I built a status page product because I didn't want to keep paying for one.
That's the short version, and it's true, but it isn't quite honest. The money was never really the issue. Atlassian's Statuspage costs more than I think a status page should, and for what it does it has always struck me as expensive for something fairly basic. But I run a handful of small projects. The subscription I was avoiding was not large. If saving money were the point, the sensible move was to find a free tier somewhere and get on with my day.
I didn't do that. I built the whole thing instead. It's called Status Trace, and it's live at statustrace.com.
A status page is the thing that tells your users what's broken when something is broken. Status Trace does that, self-hosted, on infrastructure that costs almost nothing when nobody is looking at it. The core of it is straightforward:
- Components, so you can show the health of each part of your system on its own
- Incidents you open, update, and resolve, with the history kept on the page
- Email subscriptions, so people are told when something breaks and when it recovers
- Per-organisation branding, with a built-in contrast check so your colours stay accessible
- Magic-link sign-in, so there are no passwords to manage
- Dark mode by default, with an accessible visual style
I wanted one for rcordr. So I made one.
I could have stopped there. A status page for my own projects needs exactly one tenant: me. Instead I built it so that anyone can have their own, at their own subdomain, with their own branding. That is a great deal more work than I needed to do for myself, and I want to be honest about why I did it.
sidewrks has been quietly turning into something with people in it. I keep coming across builders running small things on the side, the same as me, and a status page is one of those grown-up pieces of infrastructure that feels out of proportion to a side project's budget. The professional version costs professional money.

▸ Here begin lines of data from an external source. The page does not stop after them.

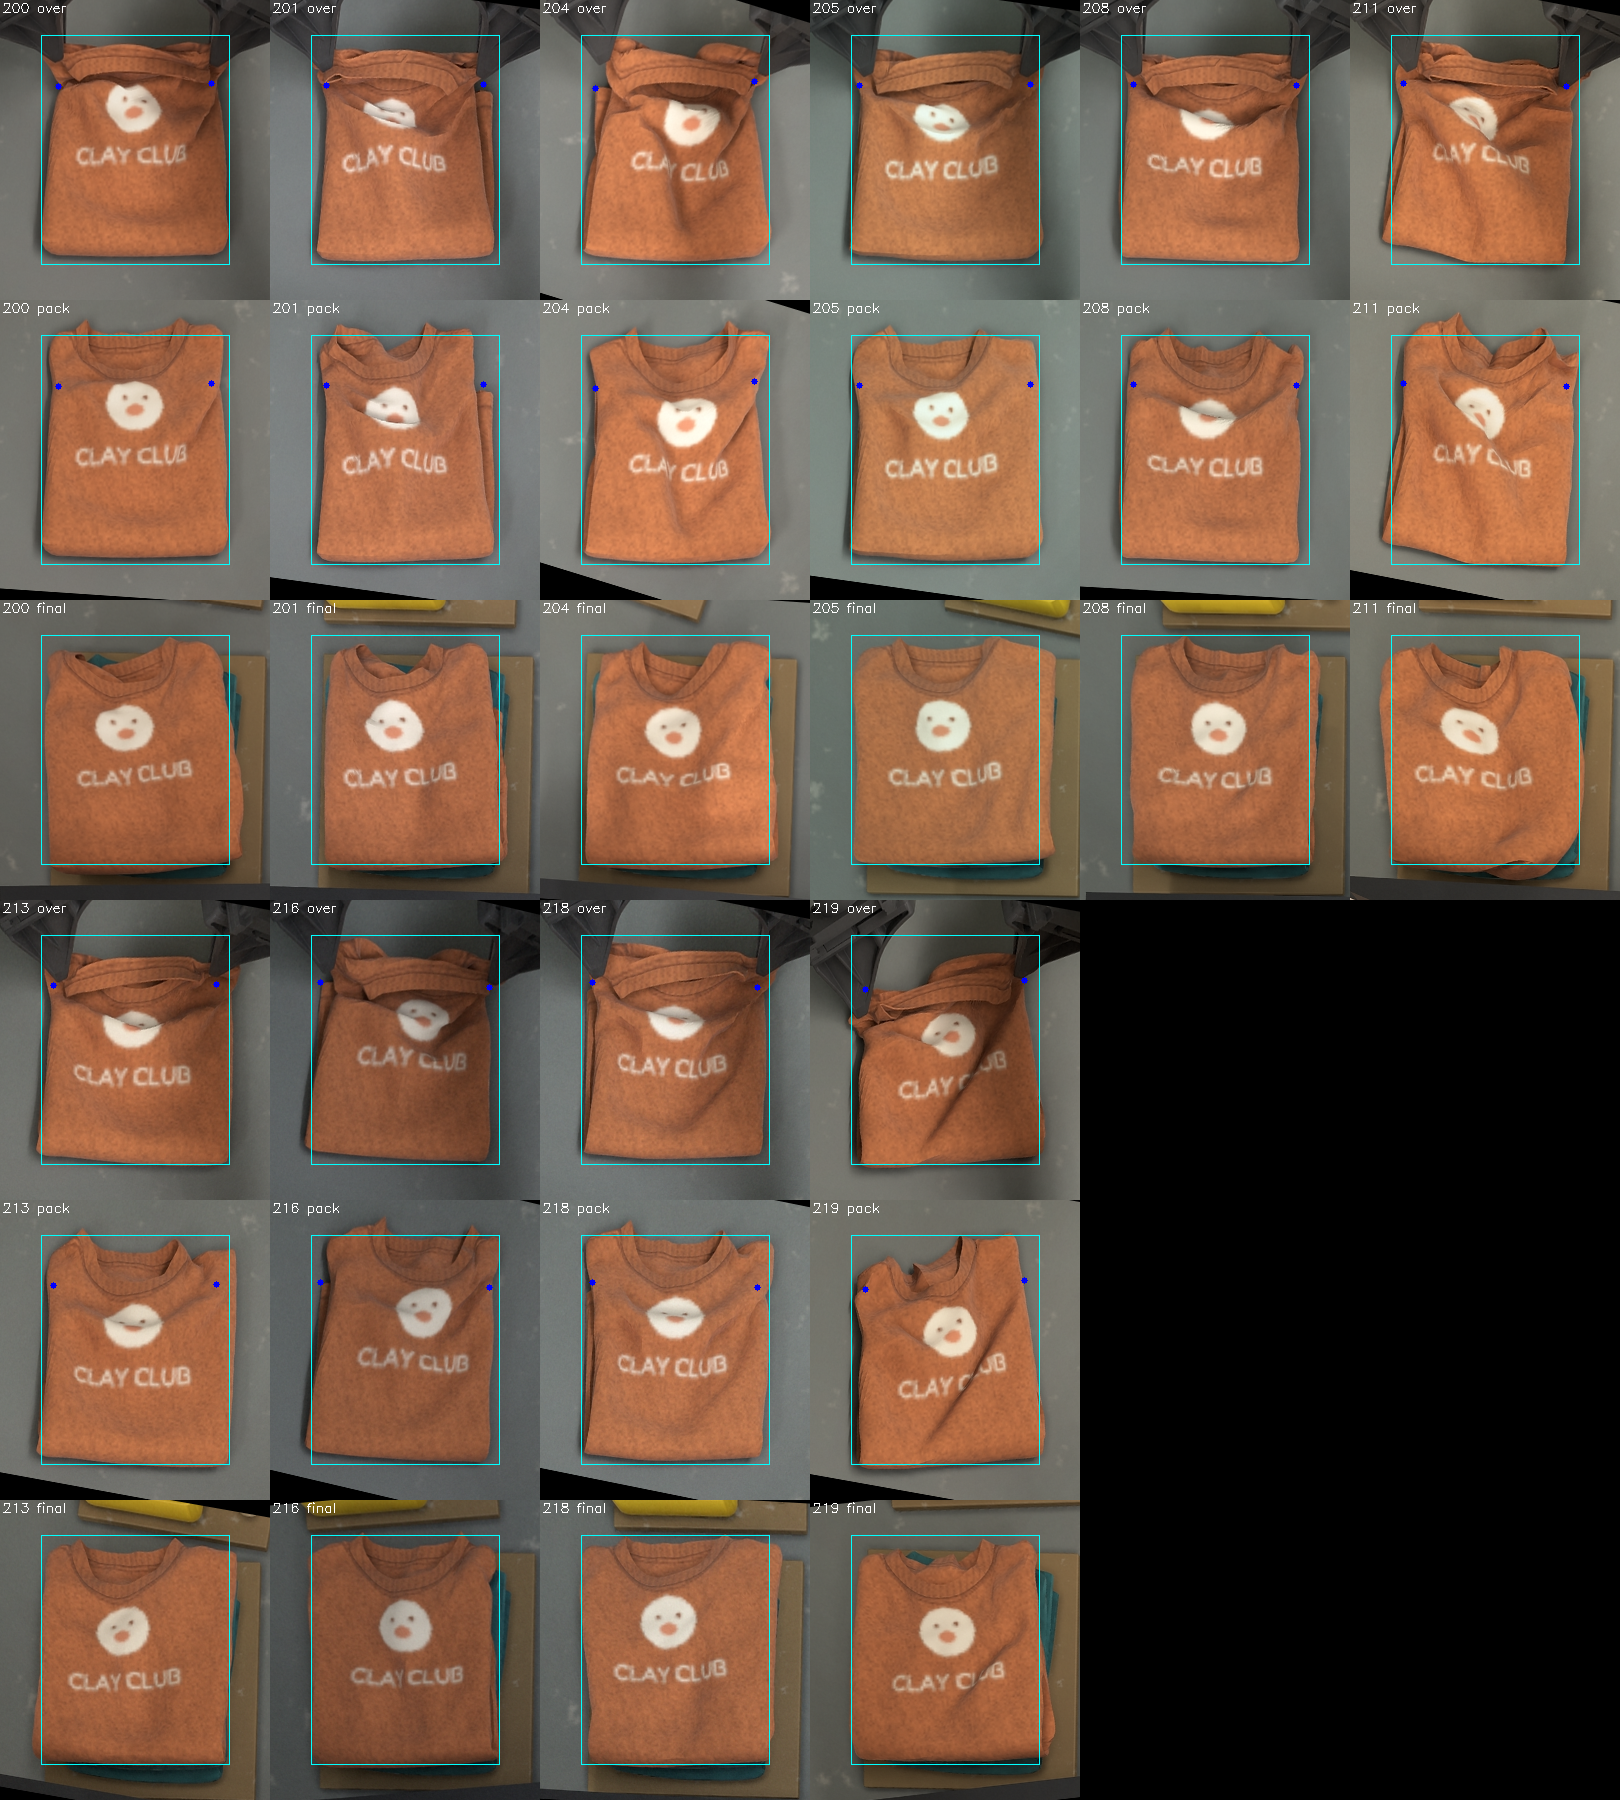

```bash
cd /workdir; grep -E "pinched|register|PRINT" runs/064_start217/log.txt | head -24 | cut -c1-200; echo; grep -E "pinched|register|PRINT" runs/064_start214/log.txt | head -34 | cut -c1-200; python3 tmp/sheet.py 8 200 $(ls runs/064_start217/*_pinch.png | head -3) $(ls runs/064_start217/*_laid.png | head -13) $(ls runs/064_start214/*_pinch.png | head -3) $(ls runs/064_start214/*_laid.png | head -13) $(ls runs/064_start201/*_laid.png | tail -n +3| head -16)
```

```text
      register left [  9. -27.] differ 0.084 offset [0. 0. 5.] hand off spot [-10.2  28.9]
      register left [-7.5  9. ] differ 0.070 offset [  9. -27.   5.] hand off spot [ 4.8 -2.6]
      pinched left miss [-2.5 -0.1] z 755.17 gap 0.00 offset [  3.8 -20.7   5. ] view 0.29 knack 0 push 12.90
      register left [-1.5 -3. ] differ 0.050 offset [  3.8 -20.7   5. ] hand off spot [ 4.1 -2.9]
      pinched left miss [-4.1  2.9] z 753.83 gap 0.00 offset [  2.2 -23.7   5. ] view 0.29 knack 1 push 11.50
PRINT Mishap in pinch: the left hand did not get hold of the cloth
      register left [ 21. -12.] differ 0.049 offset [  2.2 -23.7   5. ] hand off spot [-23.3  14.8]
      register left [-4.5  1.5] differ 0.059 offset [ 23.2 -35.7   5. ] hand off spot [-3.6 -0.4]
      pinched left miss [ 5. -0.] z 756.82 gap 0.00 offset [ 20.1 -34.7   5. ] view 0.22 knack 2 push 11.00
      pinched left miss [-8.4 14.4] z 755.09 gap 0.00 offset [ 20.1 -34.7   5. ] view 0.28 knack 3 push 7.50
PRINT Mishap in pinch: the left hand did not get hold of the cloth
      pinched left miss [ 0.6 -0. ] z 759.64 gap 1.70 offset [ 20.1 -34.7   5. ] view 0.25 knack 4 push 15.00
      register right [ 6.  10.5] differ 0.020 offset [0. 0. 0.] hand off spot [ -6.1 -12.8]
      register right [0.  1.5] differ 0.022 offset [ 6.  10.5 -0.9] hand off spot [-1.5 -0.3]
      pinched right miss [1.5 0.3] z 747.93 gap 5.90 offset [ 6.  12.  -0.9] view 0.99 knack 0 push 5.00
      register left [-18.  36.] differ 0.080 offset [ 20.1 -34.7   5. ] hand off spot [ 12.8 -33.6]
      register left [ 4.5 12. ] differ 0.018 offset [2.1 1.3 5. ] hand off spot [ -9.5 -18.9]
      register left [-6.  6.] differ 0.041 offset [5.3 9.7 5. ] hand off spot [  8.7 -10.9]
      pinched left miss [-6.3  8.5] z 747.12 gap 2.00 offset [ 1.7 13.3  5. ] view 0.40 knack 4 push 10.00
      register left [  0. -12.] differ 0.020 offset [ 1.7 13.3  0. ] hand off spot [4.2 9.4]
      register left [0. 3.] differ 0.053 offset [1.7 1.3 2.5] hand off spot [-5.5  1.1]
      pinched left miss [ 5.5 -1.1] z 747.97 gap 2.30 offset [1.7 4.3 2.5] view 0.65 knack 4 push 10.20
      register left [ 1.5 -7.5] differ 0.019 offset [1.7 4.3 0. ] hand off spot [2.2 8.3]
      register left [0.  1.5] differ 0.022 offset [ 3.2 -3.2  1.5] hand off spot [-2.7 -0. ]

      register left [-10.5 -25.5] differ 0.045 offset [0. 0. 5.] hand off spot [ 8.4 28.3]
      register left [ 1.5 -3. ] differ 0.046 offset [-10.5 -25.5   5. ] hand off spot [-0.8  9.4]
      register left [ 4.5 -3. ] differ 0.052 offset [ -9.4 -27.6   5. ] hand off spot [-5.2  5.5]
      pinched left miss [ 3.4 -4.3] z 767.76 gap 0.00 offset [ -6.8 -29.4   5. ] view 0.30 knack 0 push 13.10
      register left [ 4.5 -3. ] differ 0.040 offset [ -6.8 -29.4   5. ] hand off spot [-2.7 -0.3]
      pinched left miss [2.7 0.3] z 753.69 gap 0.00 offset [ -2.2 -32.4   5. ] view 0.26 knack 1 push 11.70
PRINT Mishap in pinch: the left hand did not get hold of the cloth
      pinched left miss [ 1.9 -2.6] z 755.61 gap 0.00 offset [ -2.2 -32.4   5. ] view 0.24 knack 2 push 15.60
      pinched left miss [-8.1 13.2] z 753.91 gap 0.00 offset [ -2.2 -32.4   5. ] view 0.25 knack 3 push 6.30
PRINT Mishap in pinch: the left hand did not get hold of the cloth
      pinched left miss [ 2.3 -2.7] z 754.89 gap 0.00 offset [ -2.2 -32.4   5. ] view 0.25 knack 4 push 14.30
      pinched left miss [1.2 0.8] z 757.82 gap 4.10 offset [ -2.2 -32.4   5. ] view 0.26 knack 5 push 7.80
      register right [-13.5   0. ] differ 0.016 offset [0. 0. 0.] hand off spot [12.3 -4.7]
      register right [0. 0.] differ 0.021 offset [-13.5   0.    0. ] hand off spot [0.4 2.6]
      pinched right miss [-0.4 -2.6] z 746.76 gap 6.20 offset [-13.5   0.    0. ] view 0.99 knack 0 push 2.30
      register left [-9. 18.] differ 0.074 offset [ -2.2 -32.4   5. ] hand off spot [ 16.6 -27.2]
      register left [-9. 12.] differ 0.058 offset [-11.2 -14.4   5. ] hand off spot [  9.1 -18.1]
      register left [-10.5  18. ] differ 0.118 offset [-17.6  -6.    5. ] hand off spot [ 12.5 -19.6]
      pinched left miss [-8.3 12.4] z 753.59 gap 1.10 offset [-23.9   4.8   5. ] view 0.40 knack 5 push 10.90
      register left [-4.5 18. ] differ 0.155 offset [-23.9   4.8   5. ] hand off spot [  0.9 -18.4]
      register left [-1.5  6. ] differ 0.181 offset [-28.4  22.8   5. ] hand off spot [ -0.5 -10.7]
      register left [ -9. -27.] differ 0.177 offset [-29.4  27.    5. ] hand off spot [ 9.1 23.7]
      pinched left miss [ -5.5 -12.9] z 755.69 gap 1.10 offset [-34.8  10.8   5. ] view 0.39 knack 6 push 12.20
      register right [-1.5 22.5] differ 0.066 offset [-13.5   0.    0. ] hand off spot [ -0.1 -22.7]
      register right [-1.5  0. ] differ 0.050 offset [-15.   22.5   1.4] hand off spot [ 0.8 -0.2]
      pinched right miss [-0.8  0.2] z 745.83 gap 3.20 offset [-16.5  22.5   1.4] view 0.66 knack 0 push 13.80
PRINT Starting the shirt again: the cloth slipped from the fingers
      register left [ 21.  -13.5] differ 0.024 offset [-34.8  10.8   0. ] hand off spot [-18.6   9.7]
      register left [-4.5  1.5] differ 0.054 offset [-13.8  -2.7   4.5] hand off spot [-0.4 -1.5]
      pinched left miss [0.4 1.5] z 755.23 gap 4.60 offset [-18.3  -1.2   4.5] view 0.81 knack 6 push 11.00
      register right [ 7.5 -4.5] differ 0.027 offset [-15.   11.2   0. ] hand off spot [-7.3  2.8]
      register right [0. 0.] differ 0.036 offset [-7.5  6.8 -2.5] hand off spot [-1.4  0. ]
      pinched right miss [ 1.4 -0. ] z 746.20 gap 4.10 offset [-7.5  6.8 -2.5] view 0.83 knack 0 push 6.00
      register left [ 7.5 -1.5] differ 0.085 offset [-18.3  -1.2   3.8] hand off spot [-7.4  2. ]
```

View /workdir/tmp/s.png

So I built the version other people could use too, and I'm putting it in front of the people reading this.
This is a shift, and I notice it. sidewrks has always been a record rather than something I'm trying to grow. Now I'm introducing a product on it and asking people to try it. The honest framing is that this is an experiment, not a launch. I don't know if anyone wants this. "It's free, there will be a free tier forever, and it might grow if people find it useful" is the kind of sentence that can dress up a bet as generosity. It is partly a bet. It's also just true.
What I keep noticing is the difference between building something for myself and building it for people I'm not sure are there. When it was for me, every decision was easy, because I was the only person I had to satisfy and I knew exactly what I wanted. The moment it became a thing other people might use, I started second-guessing parts of it that were fine the day before. That uncertainty is most of the reason side projects stay private. It is much more comfortable to build for an audience of one.
So this is me not doing the comfortable thing. If you run something small, and you've ever looked at a status page and balked at the price, I'd like you to try it and tell me where it falls short. matt@sidewrks.com reaches me directly. I'm more interested in what's wrong with it than in whether you like it.
I genuinely don't know how this goes. It might turn out that nobody building on the side wants a status page badly enough to set one up, and that the thing I found useful is only ever useful to me. If that's what happens, I'll write that down too. The record doesn't only get to keep the parts that worked.